数戦したところで佑はとあることを思い出した。
(そういや、、歩美に聞かないとな、、)
そう、学校のことだった。クラスにいた、隣の席にいた女子「山口歩美」はここにいる歩美なのか。聞く必要があった。
「な、なあ歩美」
「ん〜?どした?」
「歩美ってもしかして俺と同じ学校通ってるか?」
「え!?あーえっとー、そのー」
(あ、これ絶対歩美だわ)
明らかに同様する素振りを見せる歩美に、佑は確信をした。
「もしかして俺が朝学校の話した時に変な反応してたのもそのせいか?」
「ごめん!別に隠すつもりはなかったんだけど、、いきなり言われたからびっくりしちゃって!」
「そうか、まあ俺が1番びっくりしたけどな。しかも学校だけじゃなくクラスも同じだし。

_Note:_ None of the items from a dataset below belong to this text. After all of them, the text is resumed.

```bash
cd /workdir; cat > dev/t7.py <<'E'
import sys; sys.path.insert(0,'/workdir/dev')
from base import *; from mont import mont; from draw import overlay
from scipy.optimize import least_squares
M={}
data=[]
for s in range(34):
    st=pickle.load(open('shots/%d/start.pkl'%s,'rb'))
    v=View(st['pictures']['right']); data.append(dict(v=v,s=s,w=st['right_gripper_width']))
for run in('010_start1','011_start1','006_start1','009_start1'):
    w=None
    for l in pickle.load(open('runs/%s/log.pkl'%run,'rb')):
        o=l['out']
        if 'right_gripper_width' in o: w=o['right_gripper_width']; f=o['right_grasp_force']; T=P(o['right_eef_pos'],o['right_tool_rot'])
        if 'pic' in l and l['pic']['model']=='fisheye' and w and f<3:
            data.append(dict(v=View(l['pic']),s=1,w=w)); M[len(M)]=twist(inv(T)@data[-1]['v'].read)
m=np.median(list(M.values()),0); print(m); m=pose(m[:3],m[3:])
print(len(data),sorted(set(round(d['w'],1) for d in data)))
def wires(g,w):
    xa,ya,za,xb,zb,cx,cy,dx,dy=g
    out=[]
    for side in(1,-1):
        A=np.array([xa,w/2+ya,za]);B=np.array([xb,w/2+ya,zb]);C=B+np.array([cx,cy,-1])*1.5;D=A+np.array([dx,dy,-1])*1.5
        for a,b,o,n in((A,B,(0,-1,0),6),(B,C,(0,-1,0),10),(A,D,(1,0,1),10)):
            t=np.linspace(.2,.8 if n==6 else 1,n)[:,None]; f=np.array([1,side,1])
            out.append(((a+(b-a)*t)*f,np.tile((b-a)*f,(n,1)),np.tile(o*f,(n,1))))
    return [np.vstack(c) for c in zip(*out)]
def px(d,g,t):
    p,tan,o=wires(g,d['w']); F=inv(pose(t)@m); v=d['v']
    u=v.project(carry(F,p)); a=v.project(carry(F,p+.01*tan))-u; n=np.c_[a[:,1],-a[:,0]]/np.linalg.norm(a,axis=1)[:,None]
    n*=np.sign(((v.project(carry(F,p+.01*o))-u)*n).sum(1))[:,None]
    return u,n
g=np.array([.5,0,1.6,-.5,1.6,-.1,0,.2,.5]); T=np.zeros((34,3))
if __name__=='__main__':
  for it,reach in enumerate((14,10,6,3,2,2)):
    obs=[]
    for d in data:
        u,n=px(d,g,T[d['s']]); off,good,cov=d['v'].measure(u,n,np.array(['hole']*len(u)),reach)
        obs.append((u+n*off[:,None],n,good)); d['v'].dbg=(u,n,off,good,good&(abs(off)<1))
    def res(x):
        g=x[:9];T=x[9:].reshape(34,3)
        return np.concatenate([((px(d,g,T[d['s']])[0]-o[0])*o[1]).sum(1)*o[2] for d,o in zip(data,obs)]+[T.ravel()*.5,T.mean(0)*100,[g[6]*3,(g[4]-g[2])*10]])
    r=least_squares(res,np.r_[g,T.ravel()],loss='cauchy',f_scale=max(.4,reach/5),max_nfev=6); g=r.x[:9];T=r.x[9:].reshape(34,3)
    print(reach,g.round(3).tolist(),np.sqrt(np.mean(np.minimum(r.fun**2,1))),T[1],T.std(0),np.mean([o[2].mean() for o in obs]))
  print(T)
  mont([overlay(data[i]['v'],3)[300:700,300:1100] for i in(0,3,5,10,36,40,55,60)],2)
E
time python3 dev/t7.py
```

点呼の時にいきなり聞き覚えのある名前言われて思わず声出ちゃったわ」
「そうなんだ、、」
少し落ち込んでいる表情を見せる歩美に、佑は問いかける。
「なあ歩美」
「な、なに?」
「お前また学校に来る気はないのか?」
「その件なんだけど、また行ってみよっかなって」
「まじ?ほんとか?」
意外とあっさり行く宣言をした歩美に少しびっくりした。
「まあ元々行ってなかったのも友達いないし出来ないからってだけだし」
「そうなのか?」
「ほらあれじゃん、私って流行に疎いからさ。みんなの会話についてけないから友達全く出来ないんだよね」
「なるほどな」
「まあでもさ!今はさ!佑がいるからさ!学校行ったら佑とたっぷりお話できるし!そしたら楽しいのかなって!!」
歩美は今までにない満面の笑みで言った。
「ちょっとまて学校で俺とめちゃくちゃ話そうとしてるのか?」
「うん!なんか問題ある?」
「問題あるっていうか、、」
問題は一応あった。歩美は世間一般的に見たらかなりの美少女なので、そんな人がいきなりクラスに現れさらに俺とめちゃくちゃに話すとなると絶対に目立つことになる。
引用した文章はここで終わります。